Another set of firestones, from a thirteenth century Bestiary.  At the top of the page, the two are divided, I would assume into that supposedly safe single-gendered environment.  But if that's what it is, then both are alone there.  And they are divided by a tree, but it also joins them together, and gives the scene a very Adam and Eve in the garden kind of feel.   It could be the moment before the fall, which was also a fall into gendered difference: first revealed by Eve's weakness when faced by temptation and by her tempting of Adam, and then reinforced when he is set to work and her to bear children in pain.  But in this image, both of the figures are picking fruits from the tree - together and simultaneously.   And again, the two look remarkably similar: the one on the right maybe has longer hair, but that's about it.  Below, as the central tree disappears, they wrap their arms around each others' shoulders, while flames shoot up from below.  They are essentially mirror images of one another and so I again see that supposedly safe single-gendered combination itself going up in flames.  Maybe the only safety is in solitude?  

*********************************************

A few more thoughts on these after reading Jeffrey Cohen's post on them over at In the Middle and following up his link to the manuscript from which the second comes.
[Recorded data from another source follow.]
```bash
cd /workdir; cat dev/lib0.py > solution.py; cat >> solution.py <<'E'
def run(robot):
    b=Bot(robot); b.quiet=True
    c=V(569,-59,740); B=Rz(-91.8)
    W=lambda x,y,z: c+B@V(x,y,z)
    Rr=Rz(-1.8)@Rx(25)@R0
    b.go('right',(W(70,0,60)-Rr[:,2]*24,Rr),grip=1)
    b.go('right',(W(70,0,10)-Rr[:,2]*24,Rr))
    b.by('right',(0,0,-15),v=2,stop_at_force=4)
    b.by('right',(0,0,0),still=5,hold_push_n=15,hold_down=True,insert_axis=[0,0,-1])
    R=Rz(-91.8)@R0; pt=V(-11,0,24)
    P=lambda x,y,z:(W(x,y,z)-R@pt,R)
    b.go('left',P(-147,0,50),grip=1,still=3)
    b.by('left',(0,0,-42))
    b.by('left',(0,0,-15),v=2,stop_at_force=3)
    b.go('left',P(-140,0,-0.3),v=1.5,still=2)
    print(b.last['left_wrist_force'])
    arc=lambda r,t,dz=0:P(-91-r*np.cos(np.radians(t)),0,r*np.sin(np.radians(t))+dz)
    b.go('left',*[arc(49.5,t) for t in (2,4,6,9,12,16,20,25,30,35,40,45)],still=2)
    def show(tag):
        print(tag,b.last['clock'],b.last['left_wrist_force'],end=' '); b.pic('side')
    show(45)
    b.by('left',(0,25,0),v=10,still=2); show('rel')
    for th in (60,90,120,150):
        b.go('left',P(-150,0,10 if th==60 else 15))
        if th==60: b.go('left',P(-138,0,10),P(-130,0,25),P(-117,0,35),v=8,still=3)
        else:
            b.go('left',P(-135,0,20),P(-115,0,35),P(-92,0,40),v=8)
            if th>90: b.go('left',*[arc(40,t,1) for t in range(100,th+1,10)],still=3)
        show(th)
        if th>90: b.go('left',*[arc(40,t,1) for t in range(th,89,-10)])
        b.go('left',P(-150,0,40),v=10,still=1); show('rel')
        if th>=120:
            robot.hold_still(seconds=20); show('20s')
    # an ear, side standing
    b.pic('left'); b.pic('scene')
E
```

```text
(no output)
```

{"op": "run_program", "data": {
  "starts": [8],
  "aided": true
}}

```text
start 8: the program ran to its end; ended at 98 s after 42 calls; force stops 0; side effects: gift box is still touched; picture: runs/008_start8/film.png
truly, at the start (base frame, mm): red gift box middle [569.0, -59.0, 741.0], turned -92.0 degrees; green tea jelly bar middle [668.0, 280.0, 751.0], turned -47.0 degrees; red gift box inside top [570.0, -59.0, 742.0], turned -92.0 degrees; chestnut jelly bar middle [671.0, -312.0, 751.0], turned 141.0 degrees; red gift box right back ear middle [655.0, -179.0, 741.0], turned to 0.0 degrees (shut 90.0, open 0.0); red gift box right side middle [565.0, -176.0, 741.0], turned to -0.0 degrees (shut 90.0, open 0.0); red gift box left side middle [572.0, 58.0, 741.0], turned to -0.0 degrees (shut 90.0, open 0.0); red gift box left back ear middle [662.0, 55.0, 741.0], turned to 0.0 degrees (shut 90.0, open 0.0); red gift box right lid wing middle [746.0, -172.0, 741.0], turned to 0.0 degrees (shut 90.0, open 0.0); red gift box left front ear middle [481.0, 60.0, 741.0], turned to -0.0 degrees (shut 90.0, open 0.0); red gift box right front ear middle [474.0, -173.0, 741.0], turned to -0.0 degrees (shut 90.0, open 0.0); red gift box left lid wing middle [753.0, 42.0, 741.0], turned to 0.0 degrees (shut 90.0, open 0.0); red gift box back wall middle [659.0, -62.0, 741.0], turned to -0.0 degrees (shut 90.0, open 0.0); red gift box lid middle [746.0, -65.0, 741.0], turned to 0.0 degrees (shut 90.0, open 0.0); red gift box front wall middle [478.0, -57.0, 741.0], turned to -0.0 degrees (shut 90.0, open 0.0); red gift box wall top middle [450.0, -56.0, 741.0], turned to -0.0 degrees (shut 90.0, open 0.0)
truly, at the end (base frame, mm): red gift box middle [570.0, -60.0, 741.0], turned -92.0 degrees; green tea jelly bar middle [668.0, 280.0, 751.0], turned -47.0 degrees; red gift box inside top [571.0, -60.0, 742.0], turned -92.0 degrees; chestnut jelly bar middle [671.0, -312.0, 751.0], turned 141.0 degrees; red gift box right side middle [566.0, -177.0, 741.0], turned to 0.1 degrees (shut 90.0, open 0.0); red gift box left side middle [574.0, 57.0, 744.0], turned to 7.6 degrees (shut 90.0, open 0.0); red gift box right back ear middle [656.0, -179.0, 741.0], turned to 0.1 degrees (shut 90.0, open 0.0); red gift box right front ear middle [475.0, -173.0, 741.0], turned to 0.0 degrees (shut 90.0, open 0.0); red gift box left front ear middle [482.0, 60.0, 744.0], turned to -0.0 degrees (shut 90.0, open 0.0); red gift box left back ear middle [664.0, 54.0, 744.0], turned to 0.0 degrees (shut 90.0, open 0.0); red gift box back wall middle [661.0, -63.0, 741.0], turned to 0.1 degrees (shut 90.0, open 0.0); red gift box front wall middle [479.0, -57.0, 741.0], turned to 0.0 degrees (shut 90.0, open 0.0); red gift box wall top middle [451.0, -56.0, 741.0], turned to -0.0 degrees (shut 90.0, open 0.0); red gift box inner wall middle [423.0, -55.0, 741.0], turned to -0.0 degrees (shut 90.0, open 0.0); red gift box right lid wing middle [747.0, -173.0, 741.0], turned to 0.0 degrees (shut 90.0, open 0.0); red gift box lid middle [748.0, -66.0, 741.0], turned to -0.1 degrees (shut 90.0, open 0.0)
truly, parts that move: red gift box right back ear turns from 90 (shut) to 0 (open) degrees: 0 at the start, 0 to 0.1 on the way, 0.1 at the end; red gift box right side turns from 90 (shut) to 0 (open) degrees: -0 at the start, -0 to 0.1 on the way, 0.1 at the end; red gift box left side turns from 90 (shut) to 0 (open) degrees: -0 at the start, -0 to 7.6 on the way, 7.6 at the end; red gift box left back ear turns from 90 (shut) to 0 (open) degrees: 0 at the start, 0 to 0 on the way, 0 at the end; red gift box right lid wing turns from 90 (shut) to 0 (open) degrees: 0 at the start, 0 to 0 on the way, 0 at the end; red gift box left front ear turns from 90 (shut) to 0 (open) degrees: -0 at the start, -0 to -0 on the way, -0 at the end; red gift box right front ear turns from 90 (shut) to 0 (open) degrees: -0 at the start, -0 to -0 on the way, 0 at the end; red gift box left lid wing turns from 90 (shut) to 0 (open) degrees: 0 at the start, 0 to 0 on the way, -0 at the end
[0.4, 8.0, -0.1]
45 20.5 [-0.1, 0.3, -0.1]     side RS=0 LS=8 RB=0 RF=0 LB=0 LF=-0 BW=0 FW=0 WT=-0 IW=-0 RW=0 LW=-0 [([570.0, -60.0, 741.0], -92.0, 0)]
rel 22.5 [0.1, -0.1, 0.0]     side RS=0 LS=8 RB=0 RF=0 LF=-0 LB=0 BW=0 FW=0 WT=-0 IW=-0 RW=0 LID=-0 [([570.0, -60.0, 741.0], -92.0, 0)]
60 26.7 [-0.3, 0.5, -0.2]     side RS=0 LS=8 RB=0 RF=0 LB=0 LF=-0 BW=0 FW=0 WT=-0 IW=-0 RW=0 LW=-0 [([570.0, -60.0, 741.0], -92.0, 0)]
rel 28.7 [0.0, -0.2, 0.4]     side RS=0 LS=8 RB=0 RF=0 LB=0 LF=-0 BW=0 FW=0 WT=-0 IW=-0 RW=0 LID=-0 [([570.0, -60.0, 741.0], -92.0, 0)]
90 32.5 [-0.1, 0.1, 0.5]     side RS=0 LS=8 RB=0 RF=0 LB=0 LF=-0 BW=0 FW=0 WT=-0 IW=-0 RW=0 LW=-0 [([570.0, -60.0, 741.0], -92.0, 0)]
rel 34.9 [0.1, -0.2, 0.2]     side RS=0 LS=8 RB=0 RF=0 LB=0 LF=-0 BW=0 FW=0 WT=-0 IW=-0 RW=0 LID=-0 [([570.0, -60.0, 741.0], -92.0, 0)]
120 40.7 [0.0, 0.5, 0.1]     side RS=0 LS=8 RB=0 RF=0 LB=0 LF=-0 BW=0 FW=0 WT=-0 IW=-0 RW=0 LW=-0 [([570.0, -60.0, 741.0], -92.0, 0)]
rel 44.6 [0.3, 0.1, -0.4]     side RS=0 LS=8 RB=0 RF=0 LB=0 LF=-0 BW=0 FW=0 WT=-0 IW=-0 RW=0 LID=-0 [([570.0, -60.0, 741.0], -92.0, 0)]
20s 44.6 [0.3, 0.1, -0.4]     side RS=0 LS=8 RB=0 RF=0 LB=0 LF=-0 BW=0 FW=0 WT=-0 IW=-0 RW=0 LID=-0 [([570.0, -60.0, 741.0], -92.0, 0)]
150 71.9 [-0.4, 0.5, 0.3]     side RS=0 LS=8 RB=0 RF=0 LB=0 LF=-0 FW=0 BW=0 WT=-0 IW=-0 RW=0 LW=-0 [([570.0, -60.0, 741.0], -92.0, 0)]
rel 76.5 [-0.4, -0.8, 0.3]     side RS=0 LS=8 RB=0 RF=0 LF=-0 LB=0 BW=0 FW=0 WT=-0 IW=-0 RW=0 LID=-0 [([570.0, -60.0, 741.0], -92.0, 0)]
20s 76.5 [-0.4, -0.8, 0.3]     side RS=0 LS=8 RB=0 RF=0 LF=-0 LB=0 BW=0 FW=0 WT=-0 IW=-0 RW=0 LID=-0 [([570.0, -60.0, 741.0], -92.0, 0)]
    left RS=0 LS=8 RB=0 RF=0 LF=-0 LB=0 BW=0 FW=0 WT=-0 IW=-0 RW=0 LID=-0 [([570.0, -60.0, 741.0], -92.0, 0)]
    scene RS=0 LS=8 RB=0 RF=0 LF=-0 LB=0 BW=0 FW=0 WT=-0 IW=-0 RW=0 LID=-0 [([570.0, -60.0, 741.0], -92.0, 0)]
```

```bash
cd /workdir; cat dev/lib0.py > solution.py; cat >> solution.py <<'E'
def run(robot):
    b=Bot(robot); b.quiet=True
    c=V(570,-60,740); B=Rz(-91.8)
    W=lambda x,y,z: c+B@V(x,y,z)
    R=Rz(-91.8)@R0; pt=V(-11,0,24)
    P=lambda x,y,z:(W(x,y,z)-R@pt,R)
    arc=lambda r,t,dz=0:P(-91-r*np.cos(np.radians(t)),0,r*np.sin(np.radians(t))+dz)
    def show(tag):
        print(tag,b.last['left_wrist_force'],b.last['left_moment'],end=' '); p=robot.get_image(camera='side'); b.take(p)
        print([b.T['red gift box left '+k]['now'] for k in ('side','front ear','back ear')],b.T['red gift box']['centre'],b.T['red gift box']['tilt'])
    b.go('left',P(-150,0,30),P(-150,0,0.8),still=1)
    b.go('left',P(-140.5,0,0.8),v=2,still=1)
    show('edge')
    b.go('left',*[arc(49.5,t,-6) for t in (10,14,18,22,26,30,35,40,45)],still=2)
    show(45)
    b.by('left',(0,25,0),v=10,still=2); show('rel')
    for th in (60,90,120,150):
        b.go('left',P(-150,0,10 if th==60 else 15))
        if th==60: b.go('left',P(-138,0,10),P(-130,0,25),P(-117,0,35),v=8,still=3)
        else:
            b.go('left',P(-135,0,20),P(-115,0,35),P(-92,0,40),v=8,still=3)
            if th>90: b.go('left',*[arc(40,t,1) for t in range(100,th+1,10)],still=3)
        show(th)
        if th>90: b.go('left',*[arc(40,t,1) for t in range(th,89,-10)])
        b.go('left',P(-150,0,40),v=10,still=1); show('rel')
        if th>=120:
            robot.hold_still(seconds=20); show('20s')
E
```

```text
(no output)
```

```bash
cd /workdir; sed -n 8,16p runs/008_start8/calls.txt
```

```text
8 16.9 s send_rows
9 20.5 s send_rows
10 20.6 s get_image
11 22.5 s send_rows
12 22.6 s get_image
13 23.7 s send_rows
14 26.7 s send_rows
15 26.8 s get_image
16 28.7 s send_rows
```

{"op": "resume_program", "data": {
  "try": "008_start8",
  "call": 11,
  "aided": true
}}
First, in the manuscript, the firestones images appears on the page before the text on firestones.  The text on the page with the image is actually about death - its the conclusion of a longer text on different words for the dead person, the dead body, the funeral, etc.  What an interesting juxtaposition for these very lively stones.  The text about the firestones themselves, then, appears on the following page and mentions both Eve - as having been tempted - and Adam - as the first to have been harmed by the love of women.   That follows up nicely on the Adam and Eve (or Adam and Steve?) suggestion in the firestones image itself.  Finally, the firestones text appears on the page with another image of a very different stone - the adamas stone - and the beginning of the text on this type of rock.  The adamas image is interestingly different, as Jeffrey Cohen points out, as it is shown as a stone not as a human form and it is shown all alone on the top of a mountain.

Maybe maybe maybe, the layout of this manuscript would allow me to mix and match, though, and see the adamas image as a solitary firestone.  That is, as a firestone kept from bursting into flame by being kept carefully apart - not just from stones of the other gender, but from all stones, and really from everything.   Maybe maybe maybe, this rock's splendid isolation pictures my final thought from above - that the only safety lies in solitude.  But then safety also comes with the loss of humanity, the solitary stone's loss of anthropomorphic form.  And finally then, maybe, the lesson here has to do with community.  That only through interaction with others do we become human, but that always bring with it the danger of it going up in flames.